A l'issue des entretiens individuels, Monsieur ne voulant pas d'avocat, Madame a accepté de nous faire confiance et en accord avec son avocate, de venir seule en médiation. Sa demande était dans un premier temps de pouvoir quitter son mari et organiser la séparation au plus vite. La situation était très délicate et Monsieur ne croyait absolument pas à la possibilité d'un accord. Ma comédiatrice et moi avons senti qu'il ne fallait pas excéder leur demande et ne pas aller sur le terrain des émotions. Il s'est avéré effectivement que les deux parties parvenaient à se mettre d'accord pas à pas sur les thèmes concrets que nous avions définis ensemble uniquement parce que nous restions dans le factuel et ne débordions absolument pas de ce qu'ils pouvaient avoir à se dire. Des émotions ont surgi naturellement et des échanges ont eu lieu sur les ressentis et les besoins mais de manière succincte et tout en les accueillant, nous avons surtout veillé à ne pas les laisser se développer.
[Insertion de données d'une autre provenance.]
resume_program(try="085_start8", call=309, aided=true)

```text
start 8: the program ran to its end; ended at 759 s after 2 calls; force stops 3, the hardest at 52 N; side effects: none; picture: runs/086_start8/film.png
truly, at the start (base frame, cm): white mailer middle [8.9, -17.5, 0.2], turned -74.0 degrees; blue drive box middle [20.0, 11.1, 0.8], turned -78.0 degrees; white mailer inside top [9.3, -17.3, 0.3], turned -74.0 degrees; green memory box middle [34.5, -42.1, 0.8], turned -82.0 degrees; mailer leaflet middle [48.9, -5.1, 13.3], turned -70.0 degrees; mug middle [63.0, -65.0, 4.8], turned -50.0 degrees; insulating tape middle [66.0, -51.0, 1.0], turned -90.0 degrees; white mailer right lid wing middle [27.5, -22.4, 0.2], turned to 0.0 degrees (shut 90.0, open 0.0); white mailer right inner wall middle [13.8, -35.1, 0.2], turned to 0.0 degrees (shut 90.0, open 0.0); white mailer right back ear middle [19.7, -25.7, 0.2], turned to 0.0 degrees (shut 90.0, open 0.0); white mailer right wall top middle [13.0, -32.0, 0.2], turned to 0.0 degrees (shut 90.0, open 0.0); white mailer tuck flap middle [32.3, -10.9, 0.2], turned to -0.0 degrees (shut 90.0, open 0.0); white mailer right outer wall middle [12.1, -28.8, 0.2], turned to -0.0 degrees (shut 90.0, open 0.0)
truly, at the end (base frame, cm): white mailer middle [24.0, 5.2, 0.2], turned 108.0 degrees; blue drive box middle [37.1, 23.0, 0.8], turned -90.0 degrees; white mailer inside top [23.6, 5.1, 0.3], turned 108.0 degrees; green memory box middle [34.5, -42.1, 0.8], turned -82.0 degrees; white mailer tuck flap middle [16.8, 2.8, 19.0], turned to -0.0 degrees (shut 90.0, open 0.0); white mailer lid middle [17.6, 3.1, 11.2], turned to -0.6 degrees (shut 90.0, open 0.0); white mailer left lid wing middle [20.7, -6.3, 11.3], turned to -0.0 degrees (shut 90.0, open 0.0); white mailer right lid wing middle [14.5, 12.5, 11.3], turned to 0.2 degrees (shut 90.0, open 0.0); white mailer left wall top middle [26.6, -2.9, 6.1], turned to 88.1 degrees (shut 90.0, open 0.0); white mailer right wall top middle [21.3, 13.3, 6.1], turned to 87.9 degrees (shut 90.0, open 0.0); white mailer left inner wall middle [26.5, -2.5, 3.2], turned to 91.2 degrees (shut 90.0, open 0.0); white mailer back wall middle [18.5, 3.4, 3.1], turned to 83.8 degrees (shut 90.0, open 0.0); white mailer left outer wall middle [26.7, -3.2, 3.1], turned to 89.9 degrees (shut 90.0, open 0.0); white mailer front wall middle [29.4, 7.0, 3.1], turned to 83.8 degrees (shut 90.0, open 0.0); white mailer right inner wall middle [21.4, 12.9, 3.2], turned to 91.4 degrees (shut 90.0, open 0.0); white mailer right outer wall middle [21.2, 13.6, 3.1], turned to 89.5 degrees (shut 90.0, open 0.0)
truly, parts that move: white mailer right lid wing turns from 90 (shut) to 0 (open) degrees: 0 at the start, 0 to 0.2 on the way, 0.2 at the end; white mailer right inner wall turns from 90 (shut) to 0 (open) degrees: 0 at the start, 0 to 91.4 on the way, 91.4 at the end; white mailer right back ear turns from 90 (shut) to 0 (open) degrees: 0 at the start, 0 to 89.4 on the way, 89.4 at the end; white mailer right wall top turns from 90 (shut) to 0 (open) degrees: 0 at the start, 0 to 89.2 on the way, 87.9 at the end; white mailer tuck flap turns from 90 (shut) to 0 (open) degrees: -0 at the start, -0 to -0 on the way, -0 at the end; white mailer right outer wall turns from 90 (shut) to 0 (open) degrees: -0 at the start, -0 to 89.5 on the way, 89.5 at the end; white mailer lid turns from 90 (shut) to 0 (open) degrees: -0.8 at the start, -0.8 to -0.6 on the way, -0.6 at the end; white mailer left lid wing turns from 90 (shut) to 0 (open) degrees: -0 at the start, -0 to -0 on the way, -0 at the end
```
C'était ce qui pouvait les aider le mieux. Leur accord au final était si concret, viable et convenu entre eux qu'il a pu être transformé tel quel en divorce par consentement mutuel.

Qu’avez-vous appris de cette médiation ? Quel souvenir en conservez-vous ?
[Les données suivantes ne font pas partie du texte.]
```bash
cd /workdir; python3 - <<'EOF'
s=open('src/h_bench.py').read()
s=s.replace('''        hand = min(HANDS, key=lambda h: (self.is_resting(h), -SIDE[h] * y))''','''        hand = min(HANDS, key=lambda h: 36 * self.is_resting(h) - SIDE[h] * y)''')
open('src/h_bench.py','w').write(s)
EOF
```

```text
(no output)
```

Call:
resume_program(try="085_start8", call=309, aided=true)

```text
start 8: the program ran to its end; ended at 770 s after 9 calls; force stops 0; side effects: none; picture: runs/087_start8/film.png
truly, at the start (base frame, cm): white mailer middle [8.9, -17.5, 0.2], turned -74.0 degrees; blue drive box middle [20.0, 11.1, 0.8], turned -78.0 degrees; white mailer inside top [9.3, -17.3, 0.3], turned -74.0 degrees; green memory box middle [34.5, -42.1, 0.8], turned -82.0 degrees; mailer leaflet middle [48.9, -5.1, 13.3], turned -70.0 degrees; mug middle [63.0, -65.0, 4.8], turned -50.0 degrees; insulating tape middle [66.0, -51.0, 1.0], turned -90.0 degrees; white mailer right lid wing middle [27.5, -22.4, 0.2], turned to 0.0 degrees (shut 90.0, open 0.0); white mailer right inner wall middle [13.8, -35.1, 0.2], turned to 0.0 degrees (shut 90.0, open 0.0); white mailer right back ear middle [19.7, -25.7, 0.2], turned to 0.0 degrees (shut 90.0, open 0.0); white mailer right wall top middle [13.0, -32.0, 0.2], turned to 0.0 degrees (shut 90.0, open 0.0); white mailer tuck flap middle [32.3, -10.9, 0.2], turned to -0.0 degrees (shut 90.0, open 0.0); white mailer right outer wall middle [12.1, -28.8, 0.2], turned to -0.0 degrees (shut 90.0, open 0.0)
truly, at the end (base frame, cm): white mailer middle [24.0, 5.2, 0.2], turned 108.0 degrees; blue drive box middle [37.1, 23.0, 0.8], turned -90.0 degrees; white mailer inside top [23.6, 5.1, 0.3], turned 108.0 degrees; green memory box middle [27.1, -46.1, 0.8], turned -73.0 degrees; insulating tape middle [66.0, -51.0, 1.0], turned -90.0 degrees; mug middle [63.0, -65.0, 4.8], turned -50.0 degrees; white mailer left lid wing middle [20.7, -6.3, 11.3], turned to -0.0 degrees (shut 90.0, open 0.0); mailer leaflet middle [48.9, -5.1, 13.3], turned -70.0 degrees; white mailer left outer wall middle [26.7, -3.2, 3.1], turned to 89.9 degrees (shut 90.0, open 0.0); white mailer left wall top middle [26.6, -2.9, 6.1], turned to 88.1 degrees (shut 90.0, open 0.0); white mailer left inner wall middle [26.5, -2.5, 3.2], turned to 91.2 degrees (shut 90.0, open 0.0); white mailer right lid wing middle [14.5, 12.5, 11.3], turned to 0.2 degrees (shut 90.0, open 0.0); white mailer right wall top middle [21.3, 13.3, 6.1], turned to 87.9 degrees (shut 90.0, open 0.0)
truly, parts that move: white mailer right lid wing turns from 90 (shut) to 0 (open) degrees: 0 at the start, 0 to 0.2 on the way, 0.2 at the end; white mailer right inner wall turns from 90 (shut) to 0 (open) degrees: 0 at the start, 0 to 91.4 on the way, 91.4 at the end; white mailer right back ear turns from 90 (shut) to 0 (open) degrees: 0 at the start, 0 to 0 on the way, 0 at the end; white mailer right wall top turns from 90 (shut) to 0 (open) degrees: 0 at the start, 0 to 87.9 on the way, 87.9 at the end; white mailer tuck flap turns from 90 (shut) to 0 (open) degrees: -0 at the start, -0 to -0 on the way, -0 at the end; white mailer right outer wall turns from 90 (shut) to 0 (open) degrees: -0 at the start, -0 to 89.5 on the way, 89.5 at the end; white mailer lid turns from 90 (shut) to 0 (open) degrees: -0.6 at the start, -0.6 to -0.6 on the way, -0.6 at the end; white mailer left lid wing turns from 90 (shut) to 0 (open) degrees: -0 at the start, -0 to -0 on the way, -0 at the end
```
Si en général la médiation consiste à faire entendre aux parties les ressentis de l'autre, j'ai compris que le plus important est de respecter aussi bien la demande qui est faite que les personnes elles-mêmes et d'être véritablement dans l'écoute de ce qui est dit. Et c'est en fonction de cela que la médiation doit être menée. C'est là que la confiance s'installe. Les personnes sentent qu'elles sont libres, se lâchent progressivement et vont peut-être pouvoir se parler sans que les mécanismes ou dérapages qui les bloquent habituellement se produisent. Dans le cas développé ci dessus, mon passé d'avocat a permis de traiter tous les points relatifs au divorce. Pourtant les deux principes de base, être vraiment à l'écoute et mettre les médiés en confiance, permettent de faire une bonne médiation même si le médiateur n'a pas une connaissance particulière du thème du conflit. Certes on peut se sentir plus à l'aise dans un domaine que l'on maîtrise, mais il est tout à fait étonnant de constater que, même lorsque l'on ignore tout des particularités d'un domaine, par exemple en matière administrative, la médiation peut parfaitement fonctionner. La médiation appartient aux médiés. Le médiateur est un passeur. Il dirige la médiation mais son avis et ses émotions doivent être extrêmement maîtrisées.

Avez-vous un moment fort de cette médiation à nous raconter ?

Cette médiation était extrêmement forte et tendue car il y avait beaucoup de souffrance de part et d'autre. Lorsque Madame qui, par son travail gagnait l'argent du ménage, a dit à son mari au chômage que c'était lui qui avait toujours géré les finances du couple et qu'elle lui faisait confiance sur les évaluations et les comptes qu'il pourrait faire, il a été manifestement très surpris et s'est trouvé en mesure d'entendre après cela les propositions de son épouse.